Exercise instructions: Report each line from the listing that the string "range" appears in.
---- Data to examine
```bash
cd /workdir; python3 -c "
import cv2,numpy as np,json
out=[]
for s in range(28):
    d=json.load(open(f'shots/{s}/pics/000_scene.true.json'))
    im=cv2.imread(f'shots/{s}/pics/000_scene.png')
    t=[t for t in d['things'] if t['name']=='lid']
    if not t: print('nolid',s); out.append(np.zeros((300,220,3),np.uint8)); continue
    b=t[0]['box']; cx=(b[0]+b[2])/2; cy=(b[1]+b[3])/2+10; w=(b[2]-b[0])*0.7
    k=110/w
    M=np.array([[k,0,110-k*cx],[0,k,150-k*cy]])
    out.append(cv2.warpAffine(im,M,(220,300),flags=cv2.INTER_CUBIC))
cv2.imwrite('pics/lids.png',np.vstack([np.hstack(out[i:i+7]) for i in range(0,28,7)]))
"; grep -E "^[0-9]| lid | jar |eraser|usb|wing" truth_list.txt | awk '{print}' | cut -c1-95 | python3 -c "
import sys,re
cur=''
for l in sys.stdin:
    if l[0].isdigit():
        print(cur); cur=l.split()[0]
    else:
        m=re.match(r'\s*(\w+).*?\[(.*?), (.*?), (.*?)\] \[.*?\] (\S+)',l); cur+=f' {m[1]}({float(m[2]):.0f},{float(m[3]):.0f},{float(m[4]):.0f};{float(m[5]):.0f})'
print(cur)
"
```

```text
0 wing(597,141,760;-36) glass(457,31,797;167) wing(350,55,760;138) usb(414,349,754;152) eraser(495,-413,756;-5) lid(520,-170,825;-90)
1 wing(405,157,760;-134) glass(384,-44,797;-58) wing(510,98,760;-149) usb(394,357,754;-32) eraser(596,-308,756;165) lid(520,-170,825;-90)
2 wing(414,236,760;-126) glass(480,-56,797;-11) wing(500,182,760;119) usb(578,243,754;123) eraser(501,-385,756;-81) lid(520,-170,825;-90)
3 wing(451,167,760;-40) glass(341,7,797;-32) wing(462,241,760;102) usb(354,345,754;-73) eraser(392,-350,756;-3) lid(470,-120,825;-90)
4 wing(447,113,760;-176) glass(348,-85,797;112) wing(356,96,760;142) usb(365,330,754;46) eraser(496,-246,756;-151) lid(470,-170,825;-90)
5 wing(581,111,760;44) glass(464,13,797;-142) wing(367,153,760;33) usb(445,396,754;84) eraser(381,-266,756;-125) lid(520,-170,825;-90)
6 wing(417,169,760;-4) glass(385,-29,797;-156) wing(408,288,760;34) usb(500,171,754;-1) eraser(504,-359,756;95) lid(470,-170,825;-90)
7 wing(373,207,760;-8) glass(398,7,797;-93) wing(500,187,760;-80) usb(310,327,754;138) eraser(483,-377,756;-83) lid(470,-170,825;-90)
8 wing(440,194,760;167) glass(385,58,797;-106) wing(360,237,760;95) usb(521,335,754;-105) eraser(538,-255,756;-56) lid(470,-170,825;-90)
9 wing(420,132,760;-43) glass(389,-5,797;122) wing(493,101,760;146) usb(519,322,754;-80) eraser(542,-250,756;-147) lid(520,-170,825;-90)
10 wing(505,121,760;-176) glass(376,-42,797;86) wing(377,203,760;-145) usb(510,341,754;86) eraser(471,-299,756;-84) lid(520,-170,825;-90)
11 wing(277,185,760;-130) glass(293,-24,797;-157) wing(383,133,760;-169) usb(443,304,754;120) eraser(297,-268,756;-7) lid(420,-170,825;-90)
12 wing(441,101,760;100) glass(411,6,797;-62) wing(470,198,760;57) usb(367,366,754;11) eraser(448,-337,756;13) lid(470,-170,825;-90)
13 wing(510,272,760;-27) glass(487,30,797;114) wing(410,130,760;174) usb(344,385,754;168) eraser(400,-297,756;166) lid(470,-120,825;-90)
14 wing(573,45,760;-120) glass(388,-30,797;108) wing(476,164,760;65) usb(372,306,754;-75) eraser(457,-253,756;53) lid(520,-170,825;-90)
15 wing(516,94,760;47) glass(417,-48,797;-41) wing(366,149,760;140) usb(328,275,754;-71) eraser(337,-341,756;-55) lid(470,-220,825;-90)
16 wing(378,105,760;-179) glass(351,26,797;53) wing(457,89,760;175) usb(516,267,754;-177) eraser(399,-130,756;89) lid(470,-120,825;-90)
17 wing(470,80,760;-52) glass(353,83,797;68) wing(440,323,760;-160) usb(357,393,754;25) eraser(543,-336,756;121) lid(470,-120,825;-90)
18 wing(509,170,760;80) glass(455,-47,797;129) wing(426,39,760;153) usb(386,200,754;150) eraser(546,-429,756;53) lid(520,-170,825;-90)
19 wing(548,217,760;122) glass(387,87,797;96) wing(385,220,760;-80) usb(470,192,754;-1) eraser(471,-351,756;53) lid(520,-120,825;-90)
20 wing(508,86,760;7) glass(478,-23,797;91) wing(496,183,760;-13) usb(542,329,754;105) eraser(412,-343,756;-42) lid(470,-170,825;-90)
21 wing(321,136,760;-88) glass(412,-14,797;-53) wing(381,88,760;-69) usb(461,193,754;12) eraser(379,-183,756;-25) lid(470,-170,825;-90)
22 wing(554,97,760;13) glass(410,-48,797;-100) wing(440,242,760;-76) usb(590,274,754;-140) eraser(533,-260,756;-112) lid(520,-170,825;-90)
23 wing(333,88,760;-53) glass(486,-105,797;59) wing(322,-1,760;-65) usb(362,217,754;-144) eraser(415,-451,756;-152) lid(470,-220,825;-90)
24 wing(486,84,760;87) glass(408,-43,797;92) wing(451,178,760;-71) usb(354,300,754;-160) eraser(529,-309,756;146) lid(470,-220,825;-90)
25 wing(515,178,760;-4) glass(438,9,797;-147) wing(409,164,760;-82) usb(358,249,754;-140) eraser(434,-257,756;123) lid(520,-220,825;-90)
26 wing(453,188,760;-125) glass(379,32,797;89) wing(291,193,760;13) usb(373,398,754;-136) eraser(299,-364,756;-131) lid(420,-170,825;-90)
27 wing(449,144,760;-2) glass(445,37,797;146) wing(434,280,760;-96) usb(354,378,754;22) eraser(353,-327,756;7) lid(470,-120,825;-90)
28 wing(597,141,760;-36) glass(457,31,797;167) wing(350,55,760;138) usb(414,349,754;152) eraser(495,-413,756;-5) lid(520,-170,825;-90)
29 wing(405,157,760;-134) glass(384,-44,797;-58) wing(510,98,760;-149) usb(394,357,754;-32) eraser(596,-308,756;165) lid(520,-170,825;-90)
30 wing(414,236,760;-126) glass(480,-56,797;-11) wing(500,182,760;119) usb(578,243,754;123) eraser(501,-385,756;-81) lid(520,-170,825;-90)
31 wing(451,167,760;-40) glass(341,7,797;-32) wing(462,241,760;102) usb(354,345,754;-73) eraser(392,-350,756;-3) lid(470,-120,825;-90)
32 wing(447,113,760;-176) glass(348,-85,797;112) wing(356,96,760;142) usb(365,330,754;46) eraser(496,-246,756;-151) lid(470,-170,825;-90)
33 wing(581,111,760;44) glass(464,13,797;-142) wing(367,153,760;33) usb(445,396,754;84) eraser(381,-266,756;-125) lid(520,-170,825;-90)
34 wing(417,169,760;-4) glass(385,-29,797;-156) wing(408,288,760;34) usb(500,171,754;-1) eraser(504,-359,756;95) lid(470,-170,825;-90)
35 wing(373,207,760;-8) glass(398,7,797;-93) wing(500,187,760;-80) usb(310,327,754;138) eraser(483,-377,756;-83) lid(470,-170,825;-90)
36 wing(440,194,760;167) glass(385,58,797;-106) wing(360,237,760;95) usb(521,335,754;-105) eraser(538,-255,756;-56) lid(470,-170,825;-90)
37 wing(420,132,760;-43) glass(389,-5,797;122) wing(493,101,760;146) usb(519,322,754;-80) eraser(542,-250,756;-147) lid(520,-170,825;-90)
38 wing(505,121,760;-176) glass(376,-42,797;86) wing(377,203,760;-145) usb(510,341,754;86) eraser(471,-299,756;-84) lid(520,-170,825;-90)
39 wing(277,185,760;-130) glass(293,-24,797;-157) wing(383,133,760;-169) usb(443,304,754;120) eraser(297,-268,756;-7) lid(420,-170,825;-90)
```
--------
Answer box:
for s in range(28):
cv2.imwrite('pics/lids.png',np.vstack([np.hstack(out[i:i+7]) for i in range(0,28,7)]))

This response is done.